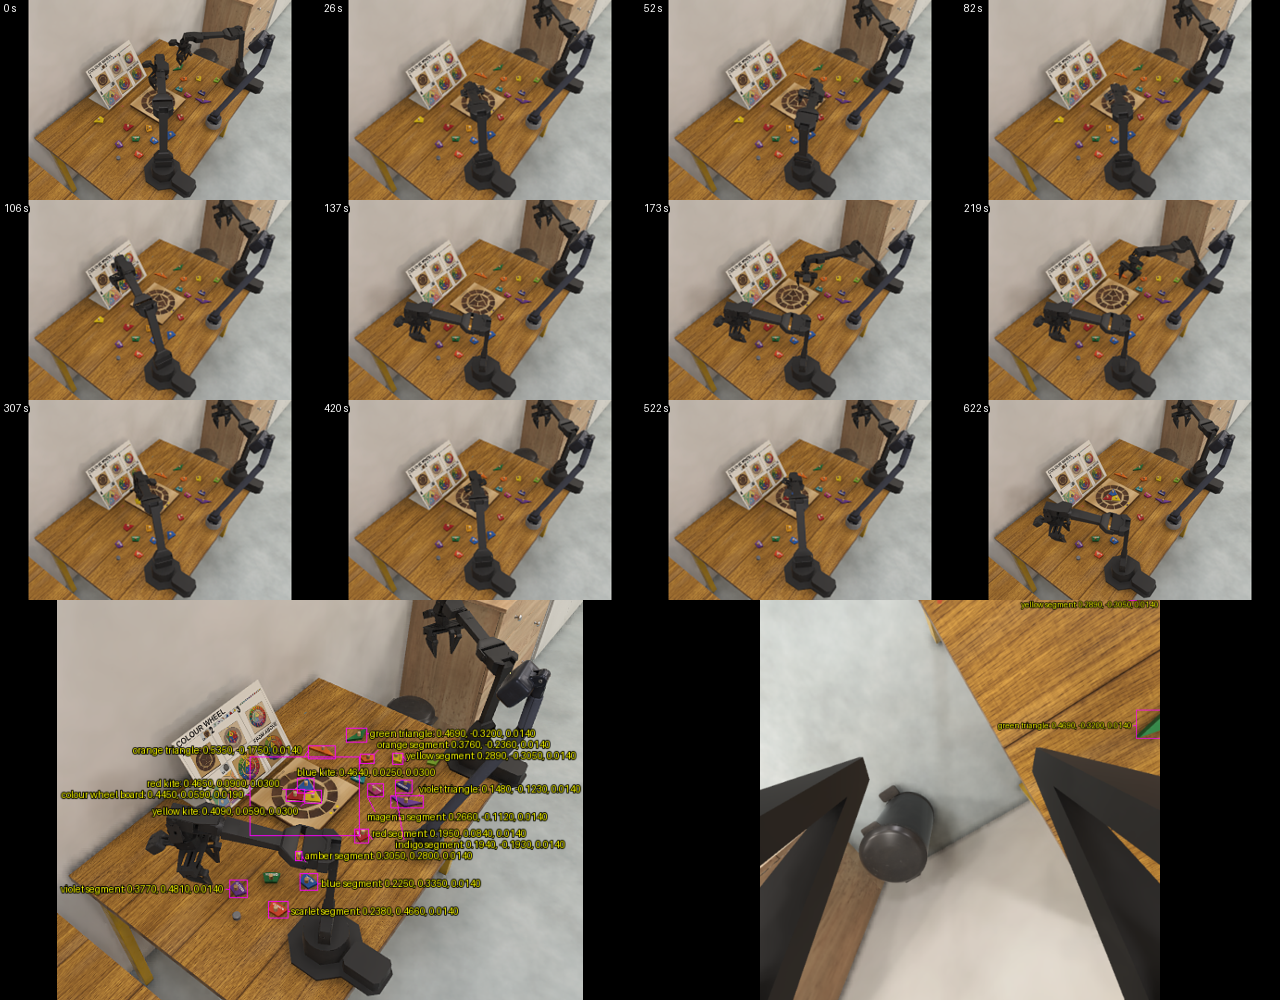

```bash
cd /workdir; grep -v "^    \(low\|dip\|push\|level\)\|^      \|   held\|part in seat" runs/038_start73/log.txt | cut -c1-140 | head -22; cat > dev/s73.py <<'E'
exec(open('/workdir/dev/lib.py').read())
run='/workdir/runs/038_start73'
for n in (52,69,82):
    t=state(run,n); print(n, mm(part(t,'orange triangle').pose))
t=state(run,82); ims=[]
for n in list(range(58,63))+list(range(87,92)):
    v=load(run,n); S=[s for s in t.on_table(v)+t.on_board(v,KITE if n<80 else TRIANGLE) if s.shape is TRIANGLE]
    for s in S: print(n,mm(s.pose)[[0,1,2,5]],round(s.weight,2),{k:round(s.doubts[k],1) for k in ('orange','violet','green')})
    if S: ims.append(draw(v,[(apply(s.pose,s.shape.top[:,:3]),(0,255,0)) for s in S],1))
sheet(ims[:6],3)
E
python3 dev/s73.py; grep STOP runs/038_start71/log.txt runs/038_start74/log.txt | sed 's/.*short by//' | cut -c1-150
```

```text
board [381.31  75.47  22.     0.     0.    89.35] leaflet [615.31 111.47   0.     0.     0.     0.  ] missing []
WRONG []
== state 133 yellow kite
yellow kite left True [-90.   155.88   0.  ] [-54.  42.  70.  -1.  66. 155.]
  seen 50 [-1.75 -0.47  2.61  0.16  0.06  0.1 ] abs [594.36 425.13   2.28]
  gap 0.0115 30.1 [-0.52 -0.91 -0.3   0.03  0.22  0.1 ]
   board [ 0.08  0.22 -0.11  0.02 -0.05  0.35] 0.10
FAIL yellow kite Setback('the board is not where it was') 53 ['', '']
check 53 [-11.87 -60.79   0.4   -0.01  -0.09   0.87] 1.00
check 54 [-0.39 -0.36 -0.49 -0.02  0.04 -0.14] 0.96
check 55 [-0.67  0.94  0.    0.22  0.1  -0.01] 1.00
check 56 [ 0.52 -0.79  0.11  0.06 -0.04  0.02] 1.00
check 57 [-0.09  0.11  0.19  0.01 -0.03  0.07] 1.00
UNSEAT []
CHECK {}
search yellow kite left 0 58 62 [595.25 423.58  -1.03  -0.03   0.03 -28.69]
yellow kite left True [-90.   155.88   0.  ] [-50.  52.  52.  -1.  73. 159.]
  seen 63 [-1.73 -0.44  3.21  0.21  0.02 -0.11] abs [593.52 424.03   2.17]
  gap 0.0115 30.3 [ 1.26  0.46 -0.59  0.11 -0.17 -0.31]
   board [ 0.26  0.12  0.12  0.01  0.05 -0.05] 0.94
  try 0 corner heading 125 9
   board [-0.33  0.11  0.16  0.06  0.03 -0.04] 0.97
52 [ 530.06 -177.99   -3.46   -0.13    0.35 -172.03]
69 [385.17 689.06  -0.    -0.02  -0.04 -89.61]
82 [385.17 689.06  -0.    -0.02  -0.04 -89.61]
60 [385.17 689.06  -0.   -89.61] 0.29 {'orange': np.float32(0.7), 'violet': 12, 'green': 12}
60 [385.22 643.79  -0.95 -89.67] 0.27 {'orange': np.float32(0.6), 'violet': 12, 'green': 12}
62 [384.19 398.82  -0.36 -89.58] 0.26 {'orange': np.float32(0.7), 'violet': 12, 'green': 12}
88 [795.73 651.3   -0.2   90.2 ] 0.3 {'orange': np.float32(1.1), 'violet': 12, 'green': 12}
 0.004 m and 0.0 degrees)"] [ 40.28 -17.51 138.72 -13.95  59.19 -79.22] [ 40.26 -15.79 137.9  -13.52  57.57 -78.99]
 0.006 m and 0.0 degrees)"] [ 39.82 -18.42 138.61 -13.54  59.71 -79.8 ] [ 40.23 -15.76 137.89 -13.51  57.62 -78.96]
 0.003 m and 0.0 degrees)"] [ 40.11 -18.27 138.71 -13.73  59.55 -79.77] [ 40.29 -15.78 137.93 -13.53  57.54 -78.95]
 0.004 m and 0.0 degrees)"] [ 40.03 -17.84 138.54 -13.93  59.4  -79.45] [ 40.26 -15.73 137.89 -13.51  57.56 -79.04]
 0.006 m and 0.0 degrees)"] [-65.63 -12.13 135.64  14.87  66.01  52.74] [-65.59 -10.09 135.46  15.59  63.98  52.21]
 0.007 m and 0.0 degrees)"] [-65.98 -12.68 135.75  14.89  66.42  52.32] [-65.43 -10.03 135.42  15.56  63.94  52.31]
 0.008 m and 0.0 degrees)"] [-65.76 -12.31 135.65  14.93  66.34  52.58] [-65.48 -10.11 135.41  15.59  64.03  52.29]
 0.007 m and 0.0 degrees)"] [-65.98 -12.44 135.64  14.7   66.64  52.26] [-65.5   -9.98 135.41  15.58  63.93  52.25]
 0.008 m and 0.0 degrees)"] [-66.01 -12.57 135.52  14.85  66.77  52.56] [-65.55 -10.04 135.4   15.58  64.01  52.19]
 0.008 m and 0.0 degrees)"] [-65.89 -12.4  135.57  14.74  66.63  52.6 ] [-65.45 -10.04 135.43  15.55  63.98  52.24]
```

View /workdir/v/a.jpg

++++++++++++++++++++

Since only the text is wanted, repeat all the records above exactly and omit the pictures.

```bash
cd /workdir; grep -v "^    \(low\|dip\|push\|level\)\|^      \|   held\|part in seat" runs/038_start73/log.txt | cut -c1-140 | head -22; cat > dev/s73.py <<'E'
exec(open('/workdir/dev/lib.py').read())
run='/workdir/runs/038_start73'
for n in (52,69,82):
    t=state(run,n); print(n, mm(part(t,'orange triangle').pose))
t=state(run,82); ims=[]
for n in list(range(58,63))+list(range(87,92)):
    v=load(run,n); S=[s for s in t.on_table(v)+t.on_board(v,KITE if n<80 else TRIANGLE) if s.shape is TRIANGLE]
    for s in S: print(n,mm(s.pose)[[0,1,2,5]],round(s.weight,2),{k:round(s.doubts[k],1) for k in ('orange','violet','green')})
    if S: ims.append(draw(v,[(apply(s.pose,s.shape.top[:,:3]),(0,255,0)) for s in S],1))
sheet(ims[:6],3)
E
python3 dev/s73.py; grep STOP runs/038_start71/log.txt runs/038_start74/log.txt | sed 's/.*short by//' | cut -c1-150
```

```text
board [381.31  75.47  22.     0.     0.    89.35] leaflet [615.31 111.47   0.     0.     0.     0.  ] missing []
WRONG []
== state 133 yellow kite
yellow kite left True [-90.   155.88   0.  ] [-54.  42.  70.  -1.  66. 155.]
  seen 50 [-1.75 -0.47  2.61  0.16  0.06  0.1 ] abs [594.36 425.13   2.28]
  gap 0.0115 30.1 [-0.52 -0.91 -0.3   0.03  0.22  0.1 ]
   board [ 0.08  0.22 -0.11  0.02 -0.05  0.35] 0.10
FAIL yellow kite Setback('the board is not where it was') 53 ['', '']
check 53 [-11.87 -60.79   0.4   -0.01  -0.09   0.87] 1.00
check 54 [-0.39 -0.36 -0.49 -0.02  0.04 -0.14] 0.96
check 55 [-0.67  0.94  0.    0.22  0.1  -0.01] 1.00
check 56 [ 0.52 -0.79  0.11  0.06 -0.04  0.02] 1.00
check 57 [-0.09  0.11  0.19  0.01 -0.03  0.07] 1.00
UNSEAT []
CHECK {}
search yellow kite left 0 58 62 [595.25 423.58  -1.03  -0.03   0.03 -28.69]
yellow kite left True [-90.   155.88   0.  ] [-50.  52.  52.  -1.  73. 159.]
  seen 63 [-1.73 -0.44  3.21  0.21  0.02 -0.11] abs [593.52 424.03   2.17]
  gap 0.0115 30.3 [ 1.26  0.46 -0.59  0.11 -0.17 -0.31]
   board [ 0.26  0.12  0.12  0.01  0.05 -0.05] 0.94
  try 0 corner heading 125 9
   board [-0.33  0.11  0.16  0.06  0.03 -0.04] 0.97
52 [ 530.06 -177.99   -3.46   -0.13    0.35 -172.03]
69 [385.17 689.06  -0.    -0.02  -0.04 -89.61]
82 [385.17 689.06  -0.    -0.02  -0.04 -89.61]
60 [385.17 689.06  -0.   -89.61] 0.29 {'orange': np.float32(0.7), 'violet': 12, 'green': 12}
60 [385.22 643.79  -0.95 -89.67] 0.27 {'orange': np.float32(0.6), 'violet': 12, 'green': 12}
62 [384.19 398.82  -0.36 -89.58] 0.26 {'orange': np.float32(0.7), 'violet': 12, 'green': 12}
88 [795.73 651.3   -0.2   90.2 ] 0.3 {'orange': np.float32(1.1), 'violet': 12, 'green': 12}
 0.004 m and 0.0 degrees)"] [ 40.28 -17.51 138.72 -13.95  59.19 -79.22] [ 40.26 -15.79 137.9  -13.52  57.57 -78.99]
 0.006 m and 0.0 degrees)"] [ 39.82 -18.42 138.61 -13.54  59.71 -79.8 ] [ 40.23 -15.76 137.89 -13.51  57.62 -78.96]
 0.003 m and 0.0 degrees)"] [ 40.11 -18.27 138.71 -13.73  59.55 -79.77] [ 40.29 -15.78 137.93 -13.53  57.54 -78.95]
 0.004 m and 0.0 degrees)"] [ 40.03 -17.84 138.54 -13.93  59.4  -79.45] [ 40.26 -15.73 137.89 -13.51  57.56 -79.04]
 0.006 m and 0.0 degrees)"] [-65.63 -12.13 135.64  14.87  66.01  52.74] [-65.59 -10.09 135.46  15.59  63.98  52.21]
 0.007 m and 0.0 degrees)"] [-65.98 -12.68 135.75  14.89  66.42  52.32] [-65.43 -10.03 135.42  15.56  63.94  52.31]
 0.008 m and 0.0 degrees)"] [-65.76 -12.31 135.65  14.93  66.34  52.58] [-65.48 -10.11 135.41  15.59  64.03  52.29]
 0.007 m and 0.0 degrees)"] [-65.98 -12.44 135.64  14.7   66.64  52.26] [-65.5   -9.98 135.41  15.58  63.93  52.25]
 0.008 m and 0.0 degrees)"] [-66.01 -12.57 135.52  14.85  66.77  52.56] [-65.55 -10.04 135.4   15.58  64.01  52.19]
 0.008 m and 0.0 degrees)"] [-65.89 -12.4  135.57  14.74  66.63  52.6 ] [-65.45 -10.04 135.43  15.55  63.98  52.24]
```

View /workdir/v/a.jpg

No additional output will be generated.